On 11 Apr 2017, at 07:06, Rafal Luzynski
<digitalfreak(a)lingonborough.com> wrote:
Dear Translators,
I'm writing these tips in hope they are useful.
Did you ever have to translate a string which consists mainly
of some magic "percent-letter" sequences, with a comment that
this is a date format or that you should read the strftime(3)
man page for the full format specification or sometimes even
without any comment at all? Here I'd like to explain only two
format specifiers:
- "%d" will produce the day of the month number preceded with
zero if it is less than 10 (01, 02, ..., 09, 10, 11...)
- "%e" will produce the day of the month number preceded with
a space if it is less than 10 (" 1", " 2", ... " 9",
"10"...)
If this is what you want to achieve then leave this as it is.
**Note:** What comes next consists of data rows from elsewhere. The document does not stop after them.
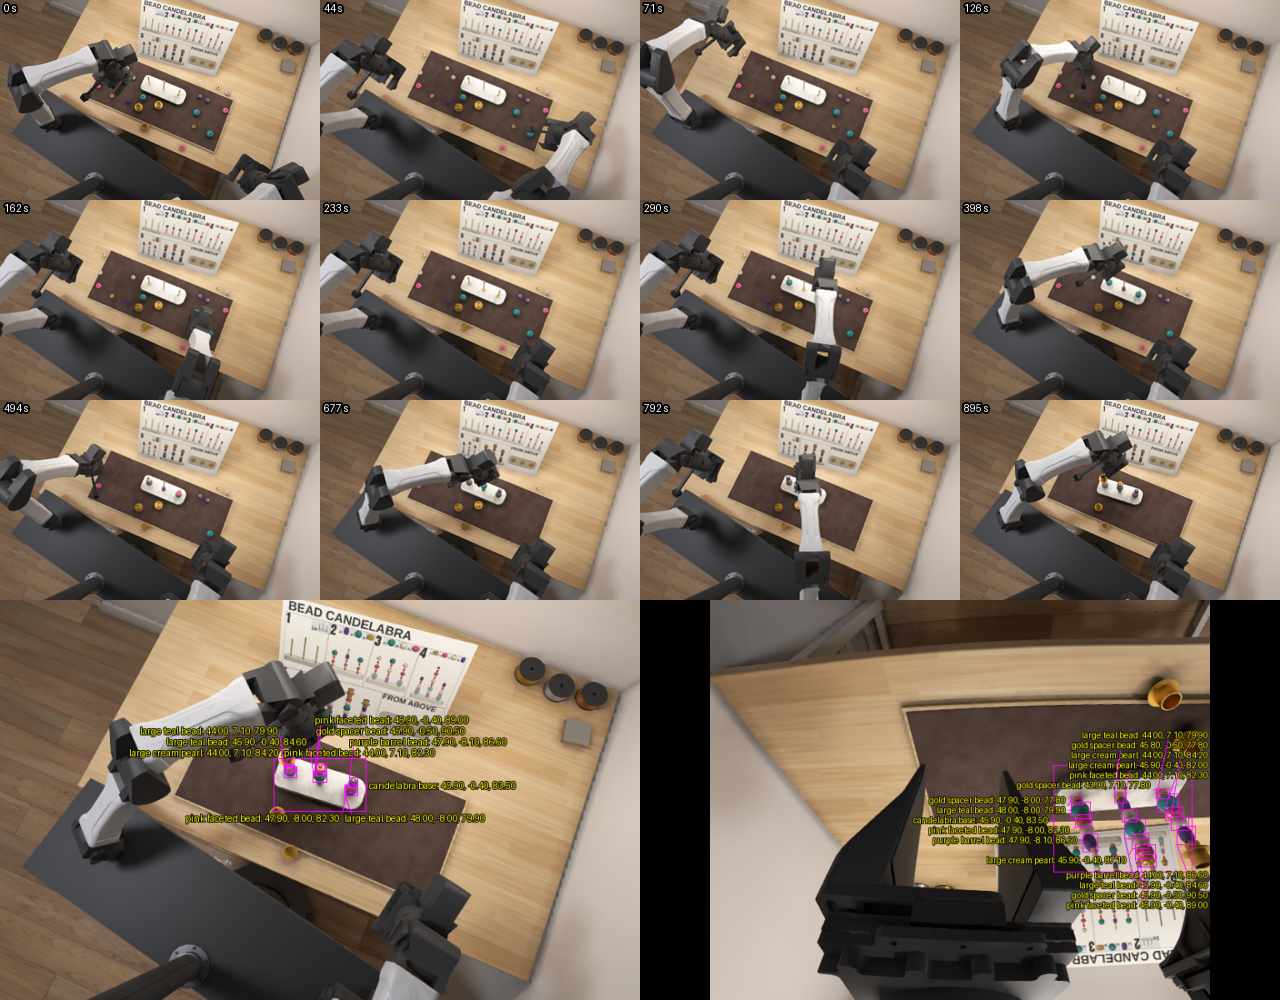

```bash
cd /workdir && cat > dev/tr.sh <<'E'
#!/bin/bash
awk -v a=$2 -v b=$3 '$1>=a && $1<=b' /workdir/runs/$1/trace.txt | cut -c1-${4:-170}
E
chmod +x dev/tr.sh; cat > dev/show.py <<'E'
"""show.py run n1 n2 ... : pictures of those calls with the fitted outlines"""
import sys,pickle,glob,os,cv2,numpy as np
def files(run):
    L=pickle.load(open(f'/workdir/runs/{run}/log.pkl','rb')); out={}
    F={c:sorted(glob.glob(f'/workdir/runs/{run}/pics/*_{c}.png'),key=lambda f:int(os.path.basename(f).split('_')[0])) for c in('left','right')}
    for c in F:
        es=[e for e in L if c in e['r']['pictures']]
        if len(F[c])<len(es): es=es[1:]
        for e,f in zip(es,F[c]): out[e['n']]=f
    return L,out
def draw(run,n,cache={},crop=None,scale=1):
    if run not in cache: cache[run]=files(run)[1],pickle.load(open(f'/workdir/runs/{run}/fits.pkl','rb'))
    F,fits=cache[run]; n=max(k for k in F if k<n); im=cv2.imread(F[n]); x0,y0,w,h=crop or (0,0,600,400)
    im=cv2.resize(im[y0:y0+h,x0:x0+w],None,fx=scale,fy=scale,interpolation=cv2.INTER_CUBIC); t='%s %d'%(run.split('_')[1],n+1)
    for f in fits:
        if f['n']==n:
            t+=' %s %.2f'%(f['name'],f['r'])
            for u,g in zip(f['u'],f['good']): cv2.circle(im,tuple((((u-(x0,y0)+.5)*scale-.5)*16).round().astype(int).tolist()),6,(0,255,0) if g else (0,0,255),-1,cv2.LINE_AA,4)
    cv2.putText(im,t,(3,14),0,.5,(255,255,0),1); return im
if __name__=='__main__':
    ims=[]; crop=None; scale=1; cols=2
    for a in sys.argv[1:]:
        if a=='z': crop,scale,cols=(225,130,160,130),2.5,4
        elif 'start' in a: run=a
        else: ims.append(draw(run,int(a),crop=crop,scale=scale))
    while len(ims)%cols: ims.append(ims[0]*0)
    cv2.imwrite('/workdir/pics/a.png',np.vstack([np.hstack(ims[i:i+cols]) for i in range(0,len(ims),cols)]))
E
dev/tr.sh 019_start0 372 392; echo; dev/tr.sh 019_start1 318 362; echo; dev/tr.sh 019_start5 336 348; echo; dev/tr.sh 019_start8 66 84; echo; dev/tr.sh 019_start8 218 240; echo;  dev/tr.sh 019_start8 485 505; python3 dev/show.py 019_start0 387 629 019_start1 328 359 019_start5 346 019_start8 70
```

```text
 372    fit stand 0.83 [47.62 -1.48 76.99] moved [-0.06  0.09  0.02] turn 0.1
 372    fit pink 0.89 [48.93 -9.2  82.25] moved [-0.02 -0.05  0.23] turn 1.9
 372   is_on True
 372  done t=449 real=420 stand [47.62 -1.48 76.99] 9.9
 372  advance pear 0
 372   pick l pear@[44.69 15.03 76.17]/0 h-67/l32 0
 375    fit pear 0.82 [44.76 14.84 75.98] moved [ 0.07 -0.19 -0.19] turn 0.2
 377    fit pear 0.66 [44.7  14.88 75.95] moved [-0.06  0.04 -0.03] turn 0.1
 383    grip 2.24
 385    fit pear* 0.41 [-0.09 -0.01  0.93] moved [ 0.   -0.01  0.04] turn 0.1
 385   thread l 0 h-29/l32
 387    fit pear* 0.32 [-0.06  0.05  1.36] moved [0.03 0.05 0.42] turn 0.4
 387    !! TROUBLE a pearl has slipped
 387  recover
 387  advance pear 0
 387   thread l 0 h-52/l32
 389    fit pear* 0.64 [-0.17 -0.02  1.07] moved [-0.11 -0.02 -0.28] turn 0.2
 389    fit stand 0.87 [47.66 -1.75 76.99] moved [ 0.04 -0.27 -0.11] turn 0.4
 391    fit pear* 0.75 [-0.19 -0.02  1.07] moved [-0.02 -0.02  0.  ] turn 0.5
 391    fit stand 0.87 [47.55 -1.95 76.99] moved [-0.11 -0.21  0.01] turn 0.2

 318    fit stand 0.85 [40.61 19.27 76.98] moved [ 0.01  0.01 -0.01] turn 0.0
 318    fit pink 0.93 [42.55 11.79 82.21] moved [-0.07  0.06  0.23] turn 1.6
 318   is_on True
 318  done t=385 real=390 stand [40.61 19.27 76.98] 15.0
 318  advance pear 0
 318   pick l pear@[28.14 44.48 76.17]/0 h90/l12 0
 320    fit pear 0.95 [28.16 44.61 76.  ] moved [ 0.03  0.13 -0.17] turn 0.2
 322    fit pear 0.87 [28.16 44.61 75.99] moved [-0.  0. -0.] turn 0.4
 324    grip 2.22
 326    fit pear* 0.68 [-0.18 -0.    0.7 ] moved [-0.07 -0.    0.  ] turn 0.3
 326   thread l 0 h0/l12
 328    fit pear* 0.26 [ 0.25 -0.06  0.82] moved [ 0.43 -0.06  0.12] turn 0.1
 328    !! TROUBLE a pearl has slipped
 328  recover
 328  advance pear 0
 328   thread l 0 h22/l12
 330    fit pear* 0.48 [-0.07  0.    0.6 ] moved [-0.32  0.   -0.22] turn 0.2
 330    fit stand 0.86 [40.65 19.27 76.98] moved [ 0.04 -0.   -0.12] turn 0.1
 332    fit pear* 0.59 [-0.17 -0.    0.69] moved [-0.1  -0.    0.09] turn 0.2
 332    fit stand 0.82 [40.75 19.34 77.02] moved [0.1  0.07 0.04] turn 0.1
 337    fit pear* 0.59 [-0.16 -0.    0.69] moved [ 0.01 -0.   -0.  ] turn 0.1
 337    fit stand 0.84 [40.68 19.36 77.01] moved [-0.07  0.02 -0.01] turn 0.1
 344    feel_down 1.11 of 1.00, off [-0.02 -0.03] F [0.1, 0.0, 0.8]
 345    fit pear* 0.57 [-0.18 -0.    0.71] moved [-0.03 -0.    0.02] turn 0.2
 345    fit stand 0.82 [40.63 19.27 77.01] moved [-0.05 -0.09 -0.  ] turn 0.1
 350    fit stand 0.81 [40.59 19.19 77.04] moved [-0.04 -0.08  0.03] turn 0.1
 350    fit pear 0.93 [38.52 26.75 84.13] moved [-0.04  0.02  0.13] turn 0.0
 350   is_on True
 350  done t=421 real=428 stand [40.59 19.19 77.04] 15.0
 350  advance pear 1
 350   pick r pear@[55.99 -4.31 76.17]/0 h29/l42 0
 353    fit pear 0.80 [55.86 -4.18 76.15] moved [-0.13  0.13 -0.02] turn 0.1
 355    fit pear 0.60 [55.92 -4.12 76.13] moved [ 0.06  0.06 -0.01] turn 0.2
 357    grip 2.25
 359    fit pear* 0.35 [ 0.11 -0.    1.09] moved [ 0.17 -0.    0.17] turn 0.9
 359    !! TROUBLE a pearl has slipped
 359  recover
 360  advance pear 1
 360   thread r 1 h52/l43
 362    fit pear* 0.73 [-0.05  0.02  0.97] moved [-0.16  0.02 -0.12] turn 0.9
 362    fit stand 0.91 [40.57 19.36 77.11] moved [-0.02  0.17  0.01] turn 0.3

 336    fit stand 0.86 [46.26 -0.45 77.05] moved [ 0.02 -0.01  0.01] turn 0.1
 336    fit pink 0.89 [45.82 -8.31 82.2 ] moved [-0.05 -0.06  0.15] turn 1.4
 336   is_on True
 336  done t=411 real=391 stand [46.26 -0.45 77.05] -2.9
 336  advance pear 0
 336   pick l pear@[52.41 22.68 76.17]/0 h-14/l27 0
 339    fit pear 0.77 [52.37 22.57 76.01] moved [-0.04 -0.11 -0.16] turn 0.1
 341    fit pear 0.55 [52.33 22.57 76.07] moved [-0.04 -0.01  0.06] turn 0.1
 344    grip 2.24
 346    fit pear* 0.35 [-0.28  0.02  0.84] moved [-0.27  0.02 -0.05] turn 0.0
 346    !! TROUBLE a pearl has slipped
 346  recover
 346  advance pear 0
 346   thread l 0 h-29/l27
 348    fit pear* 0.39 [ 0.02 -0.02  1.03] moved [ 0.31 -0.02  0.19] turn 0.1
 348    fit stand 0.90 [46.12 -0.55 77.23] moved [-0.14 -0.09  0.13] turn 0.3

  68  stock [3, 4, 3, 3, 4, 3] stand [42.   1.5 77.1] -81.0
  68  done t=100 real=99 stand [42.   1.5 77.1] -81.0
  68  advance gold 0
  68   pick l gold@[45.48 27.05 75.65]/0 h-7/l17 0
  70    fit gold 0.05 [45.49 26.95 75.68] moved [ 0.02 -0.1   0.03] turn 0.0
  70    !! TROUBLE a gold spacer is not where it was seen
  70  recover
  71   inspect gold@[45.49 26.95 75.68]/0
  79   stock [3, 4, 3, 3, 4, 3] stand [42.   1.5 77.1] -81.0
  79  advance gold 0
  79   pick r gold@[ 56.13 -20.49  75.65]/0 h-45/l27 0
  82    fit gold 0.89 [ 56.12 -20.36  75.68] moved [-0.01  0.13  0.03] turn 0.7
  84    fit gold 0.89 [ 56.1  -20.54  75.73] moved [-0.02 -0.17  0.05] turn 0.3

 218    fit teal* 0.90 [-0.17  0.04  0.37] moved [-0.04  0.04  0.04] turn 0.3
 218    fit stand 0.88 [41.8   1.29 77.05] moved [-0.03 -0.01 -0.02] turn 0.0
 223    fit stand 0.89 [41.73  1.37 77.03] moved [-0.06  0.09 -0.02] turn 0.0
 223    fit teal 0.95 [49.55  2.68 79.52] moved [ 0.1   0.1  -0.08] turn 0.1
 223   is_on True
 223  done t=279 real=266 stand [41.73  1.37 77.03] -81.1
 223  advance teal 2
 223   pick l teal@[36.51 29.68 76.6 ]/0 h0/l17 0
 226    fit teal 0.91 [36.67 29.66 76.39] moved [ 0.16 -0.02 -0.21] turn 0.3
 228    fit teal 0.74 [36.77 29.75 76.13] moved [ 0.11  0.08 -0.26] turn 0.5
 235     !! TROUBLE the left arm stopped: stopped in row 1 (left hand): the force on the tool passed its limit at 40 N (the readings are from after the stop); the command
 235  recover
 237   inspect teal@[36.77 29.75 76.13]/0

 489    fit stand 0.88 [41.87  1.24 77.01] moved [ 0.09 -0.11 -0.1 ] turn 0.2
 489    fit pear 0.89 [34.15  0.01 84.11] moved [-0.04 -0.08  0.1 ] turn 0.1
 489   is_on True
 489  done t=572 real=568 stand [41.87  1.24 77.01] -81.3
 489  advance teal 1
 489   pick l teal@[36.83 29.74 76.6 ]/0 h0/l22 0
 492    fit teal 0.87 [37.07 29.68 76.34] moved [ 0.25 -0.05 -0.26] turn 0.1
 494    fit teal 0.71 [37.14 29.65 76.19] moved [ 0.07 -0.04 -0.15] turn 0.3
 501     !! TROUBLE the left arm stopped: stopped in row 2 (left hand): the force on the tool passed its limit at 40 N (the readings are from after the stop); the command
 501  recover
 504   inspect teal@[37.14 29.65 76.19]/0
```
However, if you prefer to achieve a plain decimal number without
any additional padding in your translated date format you should
put "-" between the percent character and the letter. This "-"
means "do not pad the day number with an additional zero nor an
additional space". So summarizing:
- "%B %d" will produce "April 09";
- "%B %e" will produce "April 9" (notice two spaces);
- "%B %-d" will produce "April 9";
- "%B %-e" will produce "April 9".
Yes, "%-d" and "%-e" produces the same output.
Of course, "April" will be translated to your language automatically,
and of course you can reorder the format specifiers (do you want
"April 9" or "9 April"?) and you can put something different between
the format specifiers than a single space, according to the rules
of your language.
Best regards,
Rafal
Hi Rafal,
It's very helpful. Thanks. There is an old L10n tips wiki page on Fedora wiki, it will
be better if this can be added in there. Sorry I couldn't find the URL now, but I will
try to find it if you are willing to share it on the wiki.